In April 2004, still two months before Hayes' book debuted, CNN quoted senior
U.S. officials saying tales of Zarqawi's amputated leg were greatly exaggerated.
The DIA investigation, coupled with interviews with some of Zarqawi's supporters
in custody, put an end to the myth. "Although the administration pointed to
Iraq's medical assistance to al-Zarqawi as evidence of a link between al-Qaeda
and Saddam Hussein's regime, it's now believed that al-Zarqawi still has both
legs," CNN.com said. Hayes and his publisher ignored this report as well.
What does Hayes say now that Zarqawi's body has turned up intact? Writing
breathlessly in the current Weekly Standard about the Zarqawi killing
("Their Man in Baghdad: What Zarqawi – and al-Qaeda – Were Up to Before the
Iraq War"), he scolds other journalists for not believing the lies he continues
to believe. "Many journalists either don't know or choose not to report the
fact that Zarqawi was in Baghdad with two dozen al-Qaeda associates nearly a
year before the war," he claims without any sourcing. (His book is similarly
bereft of citations or documentation. It contains no footnotes; in fact, it
doesn't even contain an index.)
But curiously, Hayes backs away from his earlier story about Zarqawi having
his leg amputated in a Baghdad hospital. Now he merely claims he received "medical
treatment" there, while couching that vague assertion by quoting from Gen. Tommy
Franks' new book. Only, Franks is not exactly a reliable source. The general
also claims that no one knew if bin Laden was in Tora Bora in December 2001
when he decided to use Afghans instead of U.S. troops to hunt for him, enabling
bin Laden and hundreds of other members of al-Qaeda to melt away and fight another
day. Several CIA and military officials now dispute Franks' claim. They say
they knew bin Laden was there, and Franks denied their requests for boots on
the ground.
In his 224-page book, Hayes leaves no Saddam conspiracy dot unconnected. He
echoes neocon fruitcake Laurie
Mylroie in finding links between Iraq and the 1993 World Trade Center bombing
(Mylroie's
wild-eyed conspiracy book is one of only two cited by Hayes in his). He
also argues what everyone save Dick Cheney now believes to be rubbish – that
9/11 hijacker Mohamed Atta met with Iraqi intelligence in Prague.

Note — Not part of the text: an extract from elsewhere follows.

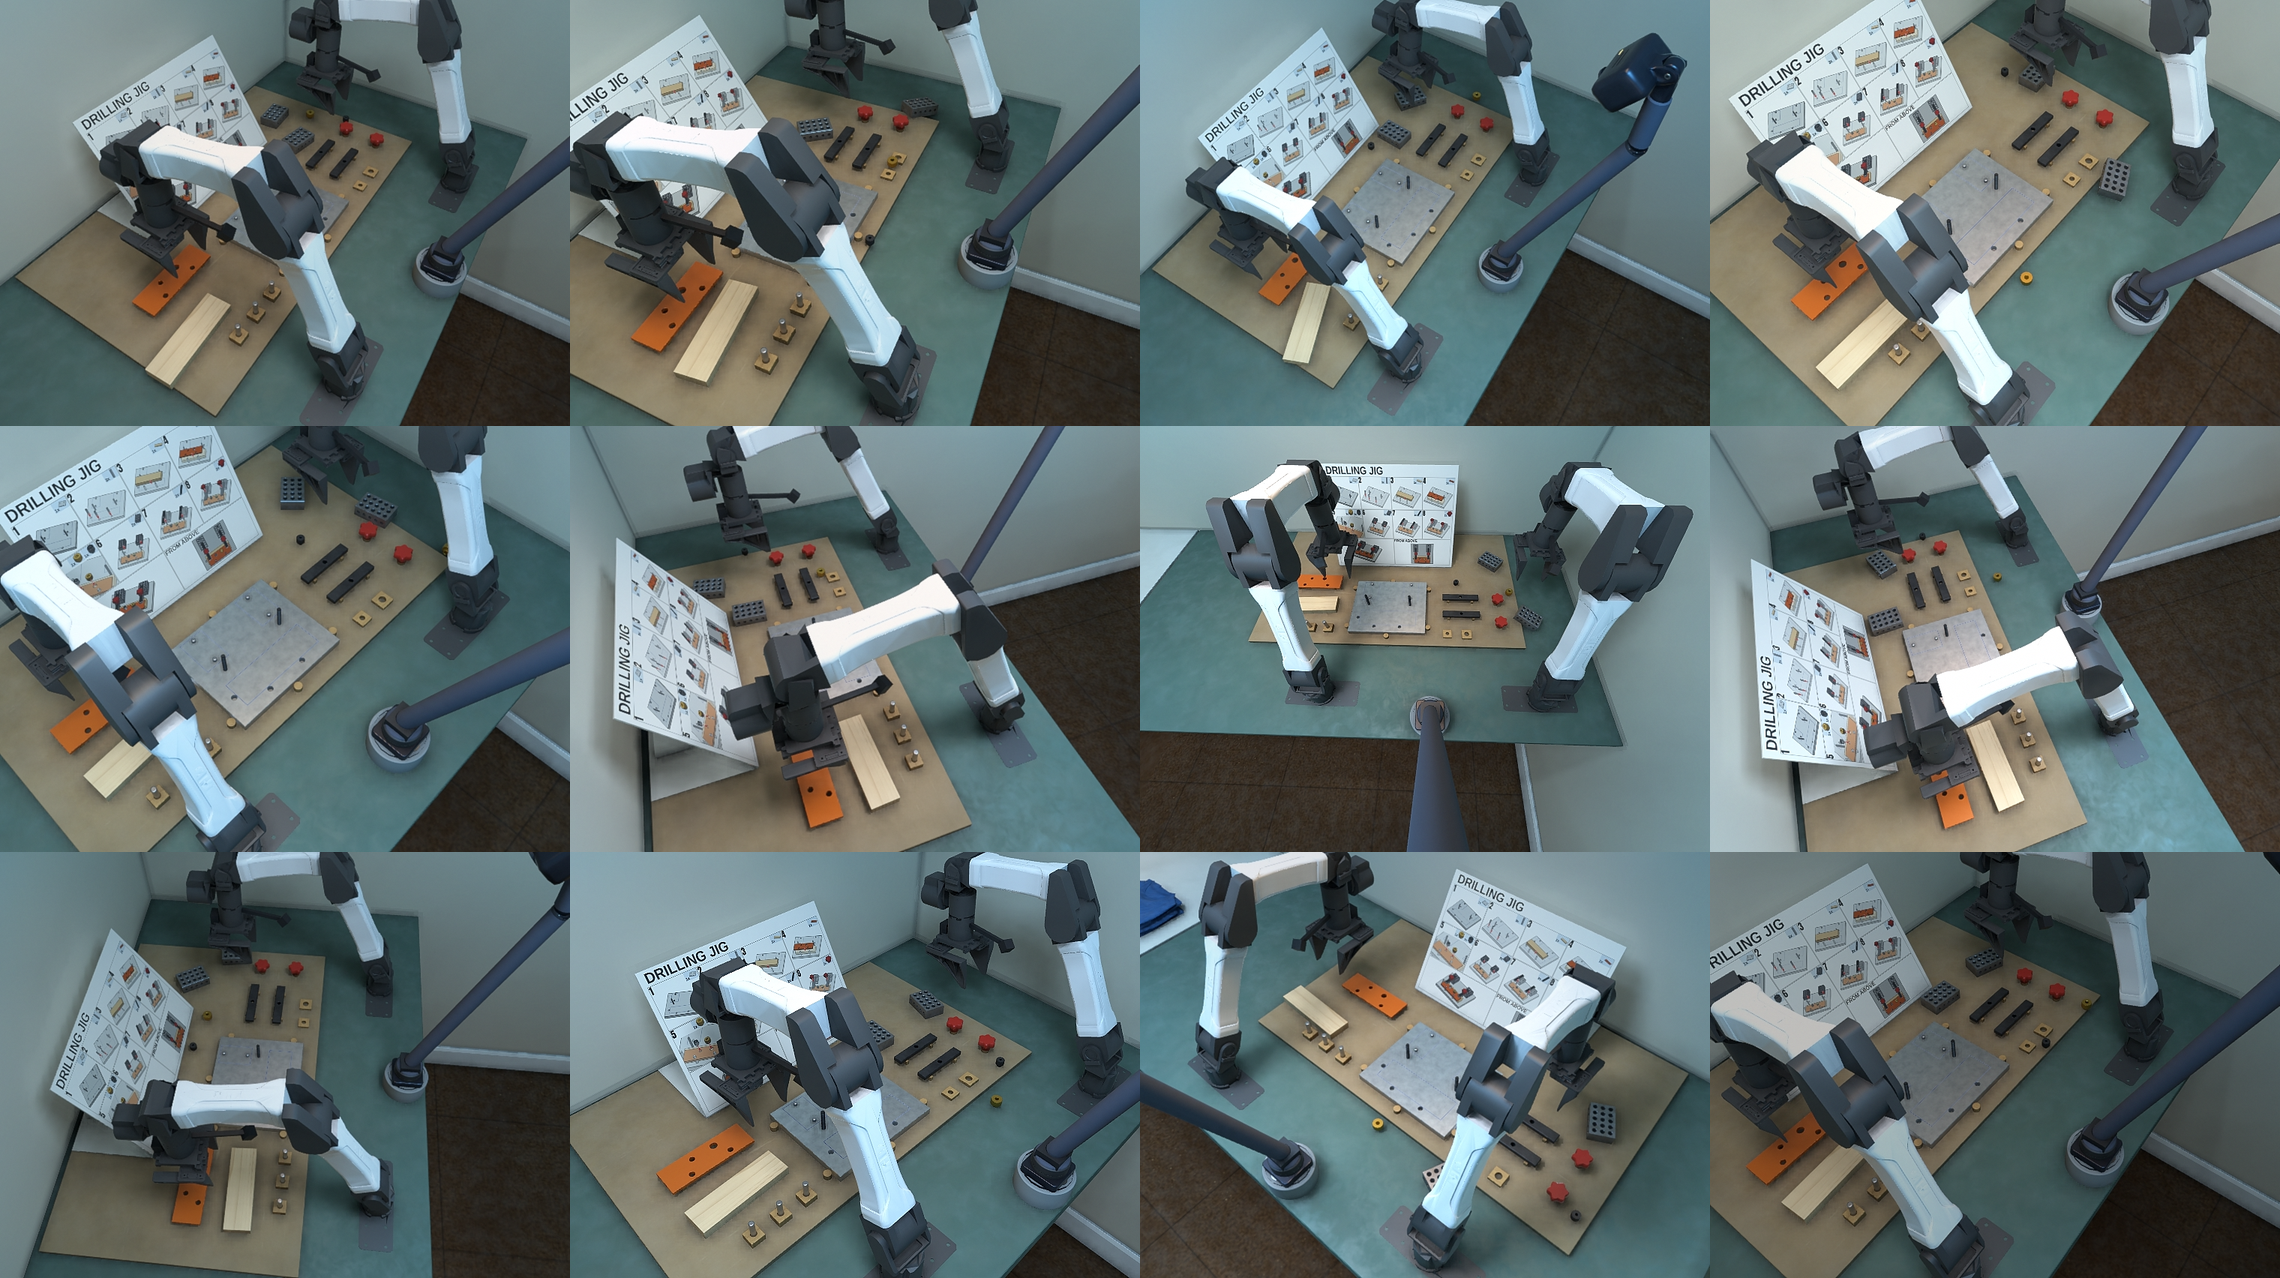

In a way, you have to feel sorry for a hack like Hayes. His book, a collection
of scraps swept up from the Office of Special Plan's cutting room floor, is
reducing to such thin gruel that even Sean "Hand Job" Hannity won't be able
to cite it for very long. It's poetic justice that Hayes is doomed to spend
the rest of his career having to defend it, along with his reputation as a "journalist."